Photo 1: German students and Nazi SA plunder the library of Dr. Magnus Hirschfeld, Director of the Institute for Sexual Research in Berlin.

Photo 2: Students at the Berlin School of Physical Education raid the Institute for Sexual Research in Berlin and plunder its library.

Photo 3: Germans crowd around a truck filled with "un-German" books, confiscated from the library of the Institute for Sexual Science.

Photo 4: Students participating in the burning of 'un-German' literature.

In 1933, Nazi university students burned literature in a noxious public performance. However, the Nazi government then implemented book bans that continued the project of those book burners. Books were moved off the open shelves in German libraries and into closed Nazi research institutes where they were only available to scholars and trusted adults.

What does this tell us? Nazi book banning was not so much about burning all the copies of books but about taking them from some libraries and restricting access to books that were seen as dangerous. Workers’ and Jewish libraries were closed, but the books were not destroyed. Instead, Nazis stole them and put them in places like closed university research libraries.

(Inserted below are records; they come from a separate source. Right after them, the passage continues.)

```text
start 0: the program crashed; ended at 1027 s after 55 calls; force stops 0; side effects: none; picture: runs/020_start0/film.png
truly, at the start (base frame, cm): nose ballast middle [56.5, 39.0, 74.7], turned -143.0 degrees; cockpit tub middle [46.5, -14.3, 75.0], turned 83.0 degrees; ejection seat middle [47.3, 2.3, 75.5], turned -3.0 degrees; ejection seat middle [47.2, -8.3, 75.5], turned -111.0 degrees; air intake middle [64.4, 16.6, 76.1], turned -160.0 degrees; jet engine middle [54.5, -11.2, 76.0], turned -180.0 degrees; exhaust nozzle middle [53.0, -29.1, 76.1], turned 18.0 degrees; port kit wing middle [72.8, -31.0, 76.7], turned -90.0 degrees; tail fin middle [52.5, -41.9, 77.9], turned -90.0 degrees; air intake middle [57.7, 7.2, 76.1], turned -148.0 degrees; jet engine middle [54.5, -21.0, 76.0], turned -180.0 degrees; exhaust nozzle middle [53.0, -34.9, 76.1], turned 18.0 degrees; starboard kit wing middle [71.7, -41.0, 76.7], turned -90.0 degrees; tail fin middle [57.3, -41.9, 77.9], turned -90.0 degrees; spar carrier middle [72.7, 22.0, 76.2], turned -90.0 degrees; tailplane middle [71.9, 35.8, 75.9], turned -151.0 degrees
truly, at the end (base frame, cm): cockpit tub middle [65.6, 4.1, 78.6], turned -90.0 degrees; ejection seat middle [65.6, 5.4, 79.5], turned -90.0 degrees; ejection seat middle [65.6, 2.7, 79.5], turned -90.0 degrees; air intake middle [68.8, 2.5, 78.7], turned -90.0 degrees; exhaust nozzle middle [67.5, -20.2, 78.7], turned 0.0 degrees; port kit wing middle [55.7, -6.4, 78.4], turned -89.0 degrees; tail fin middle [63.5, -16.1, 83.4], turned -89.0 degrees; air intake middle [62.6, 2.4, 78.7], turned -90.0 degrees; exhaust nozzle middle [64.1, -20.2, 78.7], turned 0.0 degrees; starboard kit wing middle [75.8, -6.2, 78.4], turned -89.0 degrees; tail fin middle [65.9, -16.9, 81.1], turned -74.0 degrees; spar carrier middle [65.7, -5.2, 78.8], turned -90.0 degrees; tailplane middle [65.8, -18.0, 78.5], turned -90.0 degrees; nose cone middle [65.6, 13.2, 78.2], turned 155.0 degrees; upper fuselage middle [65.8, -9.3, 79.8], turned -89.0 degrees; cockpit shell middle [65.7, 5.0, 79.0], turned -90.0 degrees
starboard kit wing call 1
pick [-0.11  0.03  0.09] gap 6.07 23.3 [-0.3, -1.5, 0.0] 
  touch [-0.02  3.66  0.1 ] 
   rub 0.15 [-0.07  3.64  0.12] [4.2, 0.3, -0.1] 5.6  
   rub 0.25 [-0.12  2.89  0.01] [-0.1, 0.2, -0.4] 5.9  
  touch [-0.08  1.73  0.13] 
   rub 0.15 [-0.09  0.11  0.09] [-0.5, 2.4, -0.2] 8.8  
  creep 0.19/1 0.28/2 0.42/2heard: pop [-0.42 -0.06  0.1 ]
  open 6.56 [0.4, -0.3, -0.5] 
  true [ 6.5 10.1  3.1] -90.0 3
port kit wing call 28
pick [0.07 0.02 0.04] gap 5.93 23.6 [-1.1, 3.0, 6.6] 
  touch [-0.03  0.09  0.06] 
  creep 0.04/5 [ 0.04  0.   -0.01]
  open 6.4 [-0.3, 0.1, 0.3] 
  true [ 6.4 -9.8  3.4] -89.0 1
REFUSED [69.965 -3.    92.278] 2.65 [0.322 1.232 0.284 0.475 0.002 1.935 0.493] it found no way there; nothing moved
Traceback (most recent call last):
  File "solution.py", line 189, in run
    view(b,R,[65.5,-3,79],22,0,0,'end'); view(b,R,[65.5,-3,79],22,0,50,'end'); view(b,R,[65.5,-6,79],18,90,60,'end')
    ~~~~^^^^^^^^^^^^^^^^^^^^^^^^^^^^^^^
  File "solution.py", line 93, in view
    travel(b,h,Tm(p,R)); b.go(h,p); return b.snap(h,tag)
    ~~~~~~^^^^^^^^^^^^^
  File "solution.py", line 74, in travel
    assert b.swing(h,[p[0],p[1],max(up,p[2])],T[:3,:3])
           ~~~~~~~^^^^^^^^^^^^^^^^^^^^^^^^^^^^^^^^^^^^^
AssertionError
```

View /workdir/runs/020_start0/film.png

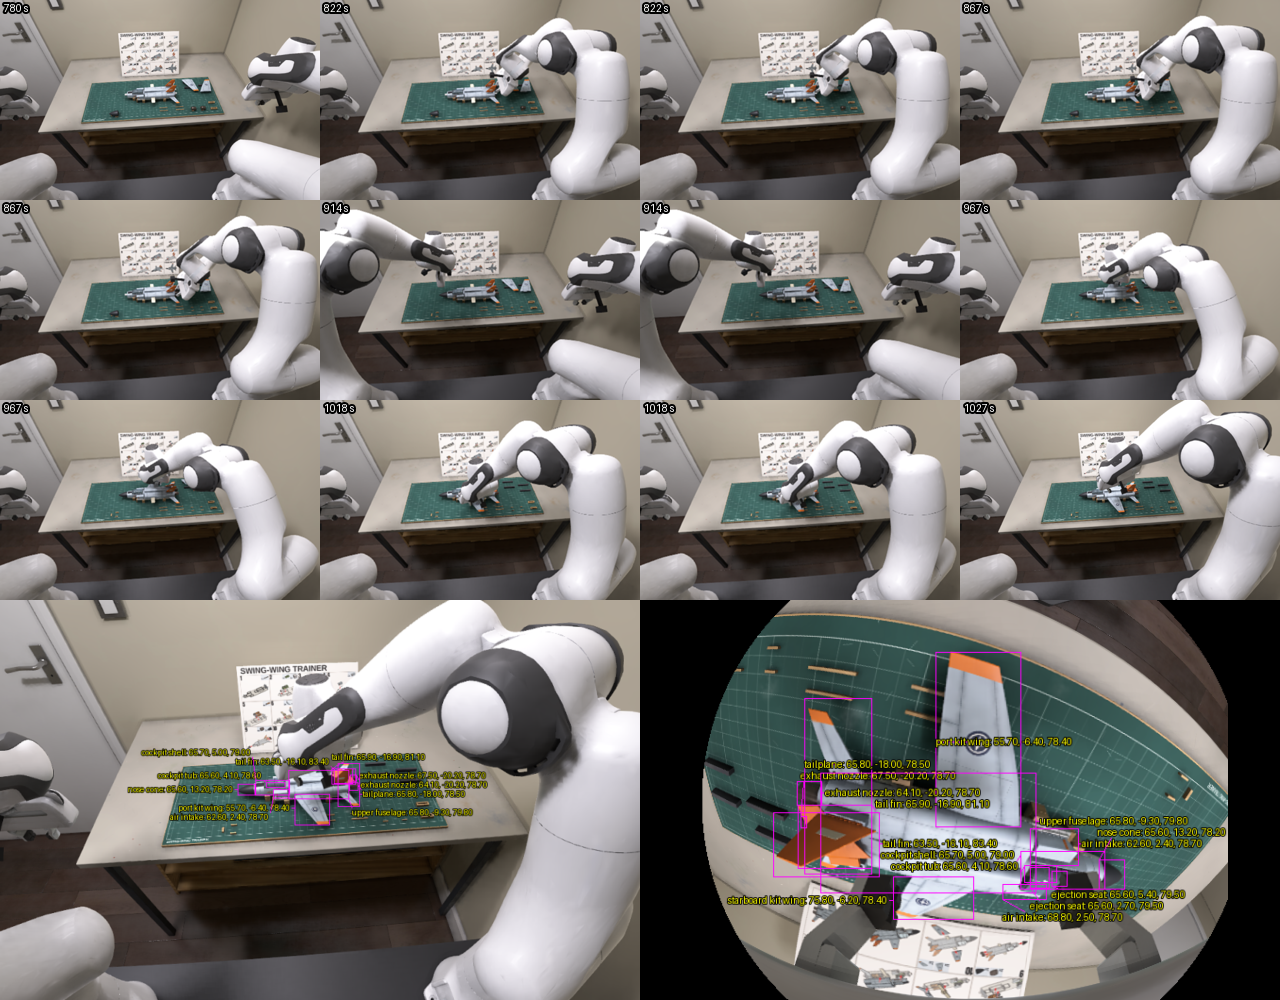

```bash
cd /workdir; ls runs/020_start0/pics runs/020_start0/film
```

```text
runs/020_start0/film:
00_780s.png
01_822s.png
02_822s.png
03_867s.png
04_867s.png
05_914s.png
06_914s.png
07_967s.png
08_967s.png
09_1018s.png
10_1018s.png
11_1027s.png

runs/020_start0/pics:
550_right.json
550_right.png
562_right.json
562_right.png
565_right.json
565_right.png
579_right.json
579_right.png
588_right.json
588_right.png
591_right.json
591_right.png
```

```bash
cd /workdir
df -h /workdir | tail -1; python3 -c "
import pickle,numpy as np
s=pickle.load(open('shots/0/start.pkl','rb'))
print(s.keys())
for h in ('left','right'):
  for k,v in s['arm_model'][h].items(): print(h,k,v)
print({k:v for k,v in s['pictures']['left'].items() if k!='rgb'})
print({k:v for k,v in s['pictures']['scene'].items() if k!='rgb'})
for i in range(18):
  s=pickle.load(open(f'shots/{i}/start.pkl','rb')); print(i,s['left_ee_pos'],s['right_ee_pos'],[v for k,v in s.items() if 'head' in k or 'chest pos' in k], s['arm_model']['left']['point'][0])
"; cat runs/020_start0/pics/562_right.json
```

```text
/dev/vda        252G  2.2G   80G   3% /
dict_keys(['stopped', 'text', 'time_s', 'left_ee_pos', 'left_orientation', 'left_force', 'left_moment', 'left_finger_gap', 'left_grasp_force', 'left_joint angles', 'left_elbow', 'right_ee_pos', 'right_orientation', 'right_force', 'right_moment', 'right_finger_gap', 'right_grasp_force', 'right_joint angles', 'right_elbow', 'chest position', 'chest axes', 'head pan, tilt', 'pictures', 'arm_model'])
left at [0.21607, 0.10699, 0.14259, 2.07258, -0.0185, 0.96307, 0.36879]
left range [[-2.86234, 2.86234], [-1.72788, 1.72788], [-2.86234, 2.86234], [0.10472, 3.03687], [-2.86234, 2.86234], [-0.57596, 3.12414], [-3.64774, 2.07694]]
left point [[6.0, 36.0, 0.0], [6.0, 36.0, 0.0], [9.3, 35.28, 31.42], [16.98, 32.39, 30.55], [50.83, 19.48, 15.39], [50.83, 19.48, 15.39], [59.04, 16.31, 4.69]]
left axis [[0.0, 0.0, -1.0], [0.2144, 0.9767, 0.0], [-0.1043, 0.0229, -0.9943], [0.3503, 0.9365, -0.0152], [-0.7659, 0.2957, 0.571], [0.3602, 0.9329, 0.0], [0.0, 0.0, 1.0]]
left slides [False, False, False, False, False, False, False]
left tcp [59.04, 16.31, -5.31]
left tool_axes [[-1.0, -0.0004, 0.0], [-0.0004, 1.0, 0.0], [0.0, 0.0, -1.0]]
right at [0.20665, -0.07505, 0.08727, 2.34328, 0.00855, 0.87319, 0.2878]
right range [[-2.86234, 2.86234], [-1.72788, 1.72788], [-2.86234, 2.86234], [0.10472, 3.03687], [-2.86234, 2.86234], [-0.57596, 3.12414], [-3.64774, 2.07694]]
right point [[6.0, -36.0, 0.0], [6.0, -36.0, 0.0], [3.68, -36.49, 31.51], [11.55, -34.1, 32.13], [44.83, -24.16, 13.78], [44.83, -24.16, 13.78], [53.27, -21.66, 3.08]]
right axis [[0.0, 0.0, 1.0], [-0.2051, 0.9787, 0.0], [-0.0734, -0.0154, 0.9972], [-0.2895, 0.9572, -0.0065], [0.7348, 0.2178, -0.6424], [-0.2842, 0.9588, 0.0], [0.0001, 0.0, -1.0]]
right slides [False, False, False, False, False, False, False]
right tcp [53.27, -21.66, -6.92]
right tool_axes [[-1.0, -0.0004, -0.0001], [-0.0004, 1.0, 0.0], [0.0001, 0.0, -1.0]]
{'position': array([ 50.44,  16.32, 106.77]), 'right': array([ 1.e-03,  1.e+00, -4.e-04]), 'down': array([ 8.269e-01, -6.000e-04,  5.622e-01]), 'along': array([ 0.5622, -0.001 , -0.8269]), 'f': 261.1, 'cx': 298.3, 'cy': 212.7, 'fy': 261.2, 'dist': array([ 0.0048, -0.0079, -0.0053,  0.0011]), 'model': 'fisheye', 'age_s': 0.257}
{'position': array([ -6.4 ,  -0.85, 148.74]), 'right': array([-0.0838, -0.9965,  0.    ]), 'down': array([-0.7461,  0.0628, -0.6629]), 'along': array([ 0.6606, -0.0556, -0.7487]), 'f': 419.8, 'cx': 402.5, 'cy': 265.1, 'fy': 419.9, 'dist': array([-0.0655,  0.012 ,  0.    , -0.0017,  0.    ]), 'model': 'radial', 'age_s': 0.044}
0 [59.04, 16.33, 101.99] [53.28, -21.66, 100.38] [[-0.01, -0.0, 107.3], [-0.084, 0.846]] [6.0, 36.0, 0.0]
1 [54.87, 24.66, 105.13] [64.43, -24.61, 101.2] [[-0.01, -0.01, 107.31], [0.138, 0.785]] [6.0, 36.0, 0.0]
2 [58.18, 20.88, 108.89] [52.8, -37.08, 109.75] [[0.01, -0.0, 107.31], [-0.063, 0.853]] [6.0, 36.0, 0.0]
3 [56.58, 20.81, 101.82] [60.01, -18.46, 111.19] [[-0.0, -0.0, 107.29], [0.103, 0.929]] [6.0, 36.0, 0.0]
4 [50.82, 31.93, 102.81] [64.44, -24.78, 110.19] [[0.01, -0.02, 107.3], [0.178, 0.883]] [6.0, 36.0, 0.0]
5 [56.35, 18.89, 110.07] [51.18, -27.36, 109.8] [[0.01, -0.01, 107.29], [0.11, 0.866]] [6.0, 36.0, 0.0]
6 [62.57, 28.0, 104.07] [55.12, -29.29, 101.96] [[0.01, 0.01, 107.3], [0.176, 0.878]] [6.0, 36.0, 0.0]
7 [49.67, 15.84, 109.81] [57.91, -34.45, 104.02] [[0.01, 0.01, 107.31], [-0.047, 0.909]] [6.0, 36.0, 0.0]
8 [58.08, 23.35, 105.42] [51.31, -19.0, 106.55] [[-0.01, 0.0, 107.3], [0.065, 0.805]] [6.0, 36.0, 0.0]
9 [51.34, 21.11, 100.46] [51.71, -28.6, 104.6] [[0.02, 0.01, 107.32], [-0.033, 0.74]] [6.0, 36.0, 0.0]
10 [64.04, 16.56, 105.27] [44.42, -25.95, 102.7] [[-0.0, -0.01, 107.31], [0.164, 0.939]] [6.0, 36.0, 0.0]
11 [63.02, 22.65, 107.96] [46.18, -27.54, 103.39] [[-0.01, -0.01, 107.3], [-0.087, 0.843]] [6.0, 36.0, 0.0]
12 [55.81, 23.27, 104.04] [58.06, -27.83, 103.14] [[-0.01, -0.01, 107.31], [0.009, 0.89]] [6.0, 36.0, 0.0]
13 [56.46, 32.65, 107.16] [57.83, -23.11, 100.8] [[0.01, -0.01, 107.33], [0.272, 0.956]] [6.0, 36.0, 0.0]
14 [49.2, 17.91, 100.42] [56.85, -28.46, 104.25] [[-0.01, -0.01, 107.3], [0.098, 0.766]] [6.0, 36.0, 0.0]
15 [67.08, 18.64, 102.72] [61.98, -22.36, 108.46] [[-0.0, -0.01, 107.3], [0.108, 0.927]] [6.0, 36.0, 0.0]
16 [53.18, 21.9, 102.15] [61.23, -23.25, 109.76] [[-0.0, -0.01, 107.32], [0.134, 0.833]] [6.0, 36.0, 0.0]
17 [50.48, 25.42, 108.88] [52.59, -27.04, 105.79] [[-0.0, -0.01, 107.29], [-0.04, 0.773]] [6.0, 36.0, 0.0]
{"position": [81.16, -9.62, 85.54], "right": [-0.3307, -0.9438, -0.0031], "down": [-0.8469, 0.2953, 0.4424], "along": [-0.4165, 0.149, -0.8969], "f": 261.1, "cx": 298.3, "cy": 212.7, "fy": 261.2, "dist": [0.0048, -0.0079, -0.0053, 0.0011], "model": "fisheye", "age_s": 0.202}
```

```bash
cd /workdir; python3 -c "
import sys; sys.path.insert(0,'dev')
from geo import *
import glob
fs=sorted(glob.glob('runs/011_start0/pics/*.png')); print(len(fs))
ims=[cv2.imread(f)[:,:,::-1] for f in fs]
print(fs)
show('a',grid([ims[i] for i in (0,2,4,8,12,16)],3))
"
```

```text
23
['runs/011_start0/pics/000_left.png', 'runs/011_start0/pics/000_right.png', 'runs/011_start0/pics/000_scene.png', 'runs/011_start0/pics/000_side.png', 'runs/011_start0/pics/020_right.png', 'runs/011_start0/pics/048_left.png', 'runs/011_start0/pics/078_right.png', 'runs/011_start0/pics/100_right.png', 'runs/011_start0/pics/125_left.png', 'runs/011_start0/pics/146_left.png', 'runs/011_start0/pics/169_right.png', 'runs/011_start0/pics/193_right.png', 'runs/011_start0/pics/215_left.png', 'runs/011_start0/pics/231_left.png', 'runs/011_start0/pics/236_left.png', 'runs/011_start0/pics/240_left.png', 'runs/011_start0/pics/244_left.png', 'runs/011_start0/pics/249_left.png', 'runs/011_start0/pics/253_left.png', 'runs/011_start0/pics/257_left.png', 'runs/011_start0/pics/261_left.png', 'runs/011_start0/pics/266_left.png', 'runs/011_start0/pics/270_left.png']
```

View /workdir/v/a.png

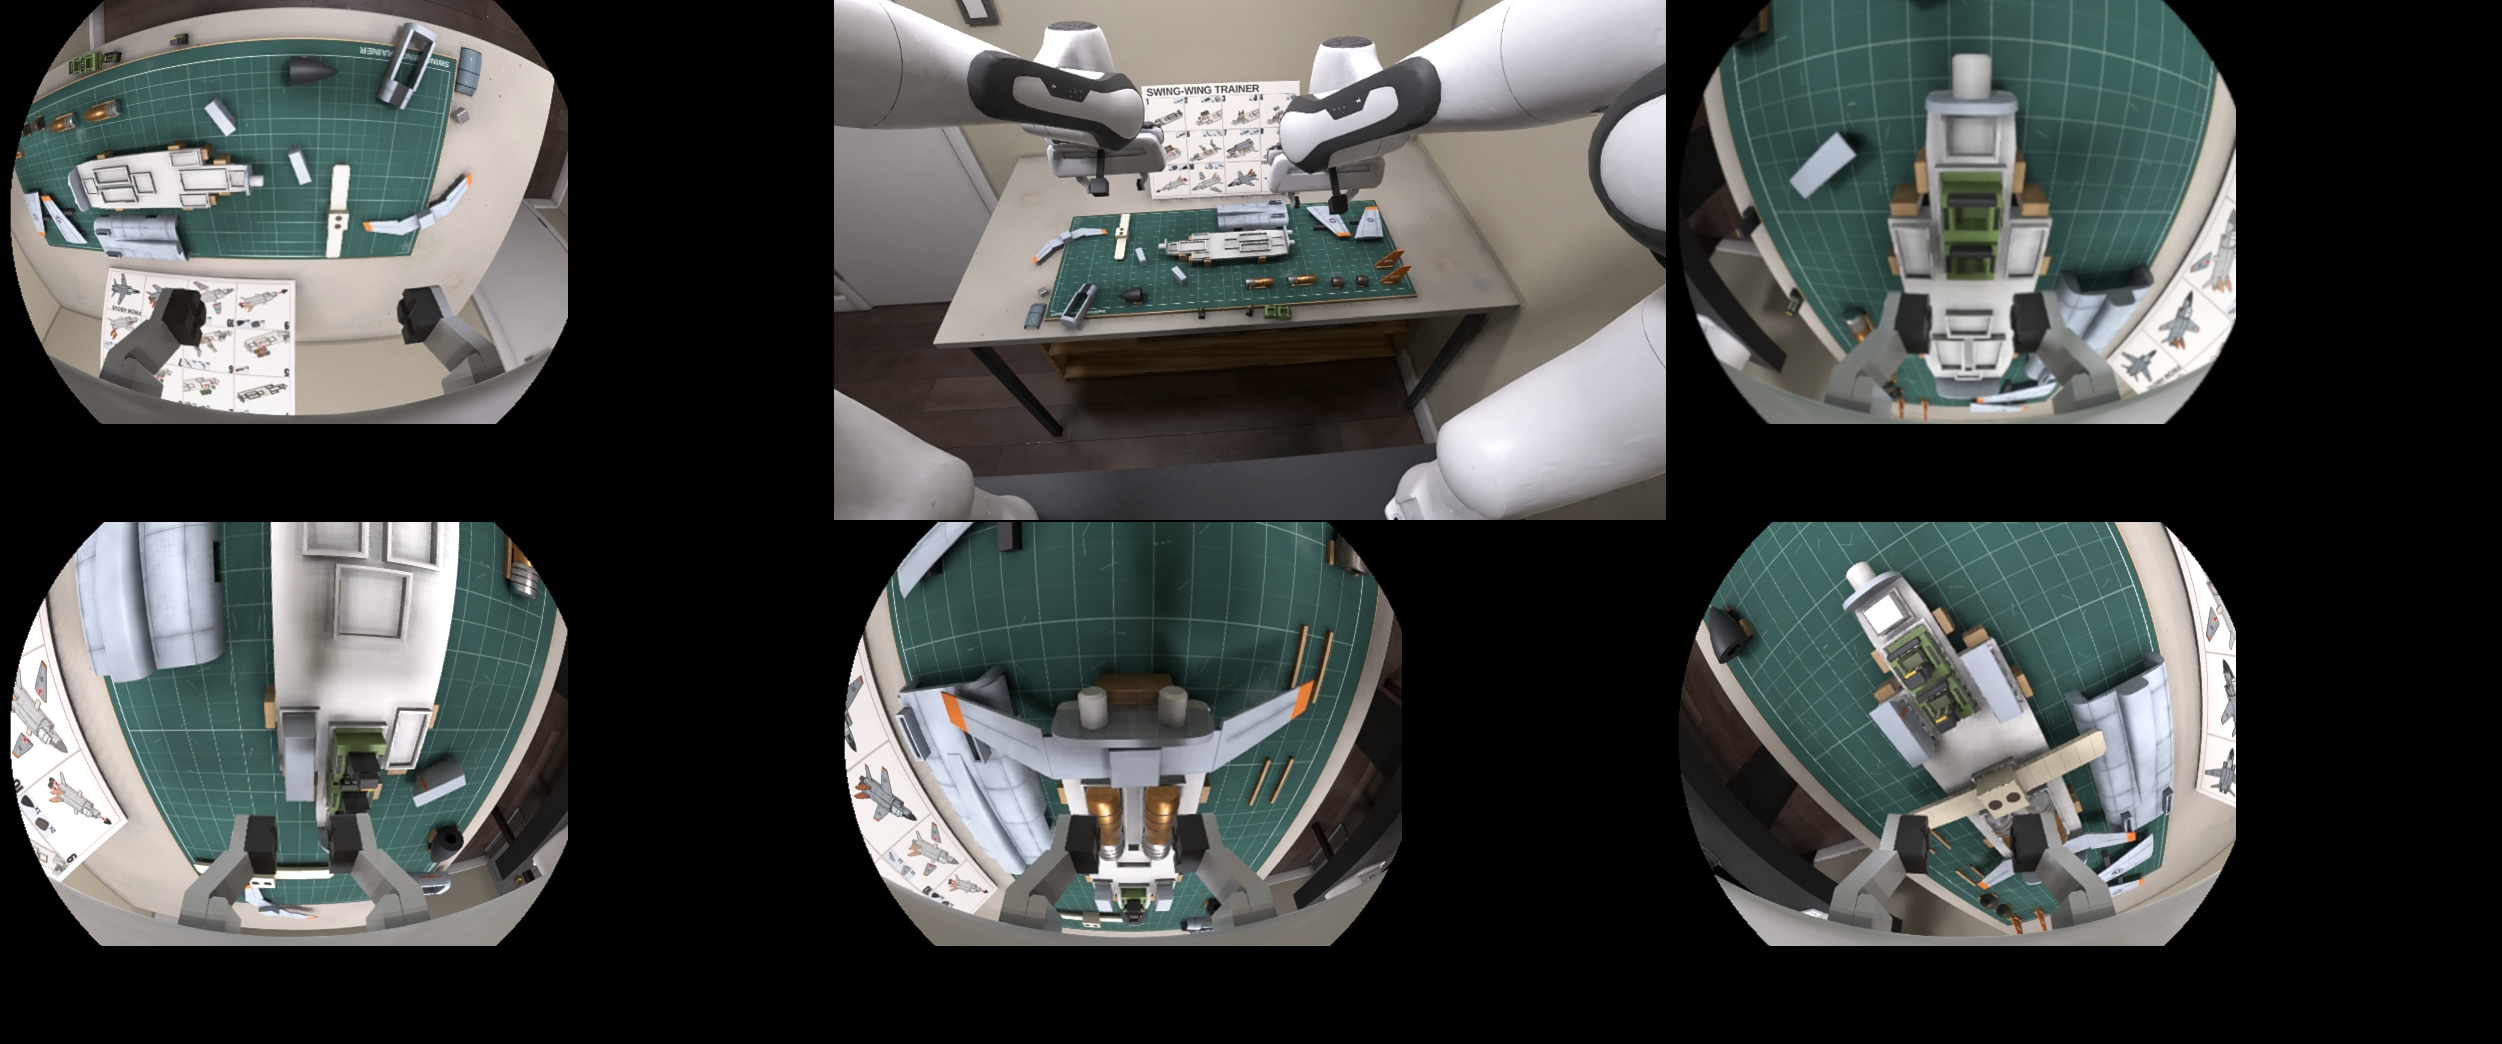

Texts on sexuality were locked away in restricted sections in Nazi libraries, and books on democracy were moved out of the reach of the general public. Even during World War II, when Berlin’s Jews were being deported to the east to be murdered, what did the Nazis do with their books? Expert librarians moved in and confiscated the books of their doomed Jewish neighbors. The Nazis murdered Jews but often preserved the books they looted from the Jewish community.

Today, if someone assures you that all they want to do is move library books out of general circulation and make them available only to adults to “protect the youth,” while swearing that this is not like Nazi Germany, be wary. Historically speaking, this looks awfully similar to how the Nazis really banned most books. Nazis moved them into special collections to keep them out of the hands of ordinary people.

In the 1930s and 1940s, Americans were appalled by Nazi book burning and book banning. Since “books are weapons in the war of ideas,” [see photo 5] our forebears boasted that free Americans could read anything they wanted [see photo 6]. Let us remain true to that noble American tradition rather than try our hands at Nazi-style book banning.

Photo 5: Poster of Nazis burning books with quotation by Franklin D. Roosevelt.

Photo 6: World War II era poster showing Nazis burning books.

 

James McSpadden, PhD, is an assistant professor of history at the University of Nevada, Reno. His research explores Nazi practices of book looting and the role of American librarians in bringing and distributing confiscated books from occupied Europe to the United States after the Second World War.